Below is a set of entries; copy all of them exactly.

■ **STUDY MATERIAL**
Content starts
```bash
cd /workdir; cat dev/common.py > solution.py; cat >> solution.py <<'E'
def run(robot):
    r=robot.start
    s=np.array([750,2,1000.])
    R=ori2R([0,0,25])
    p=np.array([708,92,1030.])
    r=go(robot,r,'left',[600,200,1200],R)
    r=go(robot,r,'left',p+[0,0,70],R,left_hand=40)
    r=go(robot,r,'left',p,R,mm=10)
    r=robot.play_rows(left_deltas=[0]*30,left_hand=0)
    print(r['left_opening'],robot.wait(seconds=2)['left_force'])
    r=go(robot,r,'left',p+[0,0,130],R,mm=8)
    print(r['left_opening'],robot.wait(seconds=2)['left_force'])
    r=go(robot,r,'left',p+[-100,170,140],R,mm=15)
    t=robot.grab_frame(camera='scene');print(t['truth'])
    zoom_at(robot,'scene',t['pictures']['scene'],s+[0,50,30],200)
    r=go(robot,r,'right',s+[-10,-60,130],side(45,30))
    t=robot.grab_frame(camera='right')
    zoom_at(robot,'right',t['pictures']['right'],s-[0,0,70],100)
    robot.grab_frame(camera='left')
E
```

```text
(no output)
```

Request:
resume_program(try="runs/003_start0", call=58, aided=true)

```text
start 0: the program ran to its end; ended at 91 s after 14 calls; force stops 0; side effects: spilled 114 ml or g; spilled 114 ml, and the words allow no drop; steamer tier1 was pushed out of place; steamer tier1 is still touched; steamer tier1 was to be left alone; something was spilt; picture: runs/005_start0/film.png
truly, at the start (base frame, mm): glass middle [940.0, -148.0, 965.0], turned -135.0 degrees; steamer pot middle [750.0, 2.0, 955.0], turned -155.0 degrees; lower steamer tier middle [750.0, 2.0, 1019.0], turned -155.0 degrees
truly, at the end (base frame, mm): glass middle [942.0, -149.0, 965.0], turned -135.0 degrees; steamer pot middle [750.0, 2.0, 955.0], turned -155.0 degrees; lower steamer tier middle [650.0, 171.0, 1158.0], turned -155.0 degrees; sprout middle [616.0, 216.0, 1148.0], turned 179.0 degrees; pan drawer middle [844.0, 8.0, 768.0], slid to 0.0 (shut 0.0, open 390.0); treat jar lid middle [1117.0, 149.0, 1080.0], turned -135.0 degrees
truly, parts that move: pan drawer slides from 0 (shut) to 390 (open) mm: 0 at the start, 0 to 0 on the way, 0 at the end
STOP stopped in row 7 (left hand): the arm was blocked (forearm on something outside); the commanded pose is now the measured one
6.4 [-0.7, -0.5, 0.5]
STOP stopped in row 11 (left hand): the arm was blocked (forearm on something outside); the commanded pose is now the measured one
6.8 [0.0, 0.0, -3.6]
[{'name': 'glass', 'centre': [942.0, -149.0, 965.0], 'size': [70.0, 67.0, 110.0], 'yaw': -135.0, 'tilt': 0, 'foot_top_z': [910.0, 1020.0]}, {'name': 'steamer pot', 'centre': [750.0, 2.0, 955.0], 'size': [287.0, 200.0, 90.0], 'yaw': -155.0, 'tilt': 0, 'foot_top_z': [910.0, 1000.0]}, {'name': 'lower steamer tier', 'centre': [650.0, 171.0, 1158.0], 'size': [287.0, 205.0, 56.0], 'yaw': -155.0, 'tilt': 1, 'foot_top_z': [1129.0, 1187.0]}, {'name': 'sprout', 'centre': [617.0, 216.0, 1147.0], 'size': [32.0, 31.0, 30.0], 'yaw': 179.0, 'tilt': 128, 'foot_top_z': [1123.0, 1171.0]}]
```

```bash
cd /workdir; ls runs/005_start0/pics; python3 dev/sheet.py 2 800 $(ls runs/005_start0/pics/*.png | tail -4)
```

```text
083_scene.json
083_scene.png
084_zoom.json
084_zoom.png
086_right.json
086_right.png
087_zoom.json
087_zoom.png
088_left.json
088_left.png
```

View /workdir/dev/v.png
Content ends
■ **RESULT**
```bash
cd /workdir; cat dev/common.py > solution.py; cat >> solution.py <<'E'
def run(robot):
    r=robot.start
    s=np.array([750,2,1000.])
    R=ori2R([0,0,25])
    p=np.array([708,92,1030.])
    r=go(robot,r,'left',[600,200,1200],R)
    r=go(robot,r,'left',p+[0,0,70],R,left_hand=40)
    r=go(robot,r,'left',p,R,mm=10)
    r=robot.play_rows(left_deltas=[0]*30,left_hand=0)
    print(r['left_opening'],robot.wait(seconds=2)['left_force'])
    r=go(robot,r,'left',p+[0,0,130],R,mm=8)
    print(r['left_opening'],robot.wait(seconds=2)['left_force'])
    r=go(robot,r,'left',p+[-100,170,140],R,mm=15)
    t=robot.grab_frame(camera='scene');print(t['truth'])
    zoom_at(robot,'scene',t['pictures']['scene'],s+[0,50,30],200)
    r=go(robot,r,'right',s+[-10,-60,130],side(45,30))
    t=robot.grab_frame(camera='right')
    zoom_at(robot,'right',t['pictures']['right'],s-[0,0,70],100)
    robot.grab_frame(camera='left')
E
```

```text
(no output)
```

Request:
resume_program(try="runs/003_start0", call=58, aided=true)

```text
start 0: the program ran to its end; ended at 91 s after 14 calls; force stops 0; side effects: spilled 114 ml or g; spilled 114 ml, and the words allow no drop; steamer tier1 was pushed out of place; steamer tier1 is still touched; steamer tier1 was to be left alone; something was spilt; picture: runs/005_start0/film.png
truly, at the start (base frame, mm): glass middle [940.0, -148.0, 965.0], turned -135.0 degrees; steamer pot middle [750.0, 2.0, 955.0], turned -155.0 degrees; lower steamer tier middle [750.0, 2.0, 1019.0], turned -155.0 degrees
truly, at the end (base frame, mm): glass middle [942.0, -149.0, 965.0], turned -135.0 degrees; steamer pot middle [750.0, 2.0, 955.0], turned -155.0 degrees; lower steamer tier middle [650.0, 171.0, 1158.0], turned -155.0 degrees; sprout middle [616.0, 216.0, 1148.0], turned 179.0 degrees; pan drawer middle [844.0, 8.0, 768.0], slid to 0.0 (shut 0.0, open 390.0); treat jar lid middle [1117.0, 149.0, 1080.0], turned -135.0 degrees
truly, parts that move: pan drawer slides from 0 (shut) to 390 (open) mm: 0 at the start, 0 to 0 on the way, 0 at the end
STOP stopped in row 7 (left hand): the arm was blocked (forearm on something outside); the commanded pose is now the measured one
6.4 [-0.7, -0.5, 0.5]
STOP stopped in row 11 (left hand): the arm was blocked (forearm on something outside); the commanded pose is now the measured one
6.8 [0.0, 0.0, -3.6]
[{'name': 'glass', 'centre': [942.0, -149.0, 965.0], 'size': [70.0, 67.0, 110.0], 'yaw': -135.0, 'tilt': 0, 'foot_top_z': [910.0, 1020.0]}, {'name': 'steamer pot', 'centre': [750.0, 2.0, 955.0], 'size': [287.0, 200.0, 90.0], 'yaw': -155.0, 'tilt': 0, 'foot_top_z': [910.0, 1000.0]}, {'name': 'lower steamer tier', 'centre': [650.0, 171.0, 1158.0], 'size': [287.0, 205.0, 56.0], 'yaw': -155.0, 'tilt': 1, 'foot_top_z': [1129.0, 1187.0]}, {'name': 'sprout', 'centre': [617.0, 216.0, 1147.0], 'size': [32.0, 31.0, 30.0], 'yaw': 179.0, 'tilt': 128, 'foot_top_z': [1123.0, 1171.0]}]
```

```bash
cd /workdir; ls runs/005_start0/pics; python3 dev/sheet.py 2 800 $(ls runs/005_start0/pics/*.png | tail -4)
```

```text
083_scene.json
083_scene.png
084_zoom.json
084_zoom.png
086_right.json
086_right.png
087_zoom.json
087_zoom.png
088_left.json
088_left.png
```

View /workdir/dev/v.png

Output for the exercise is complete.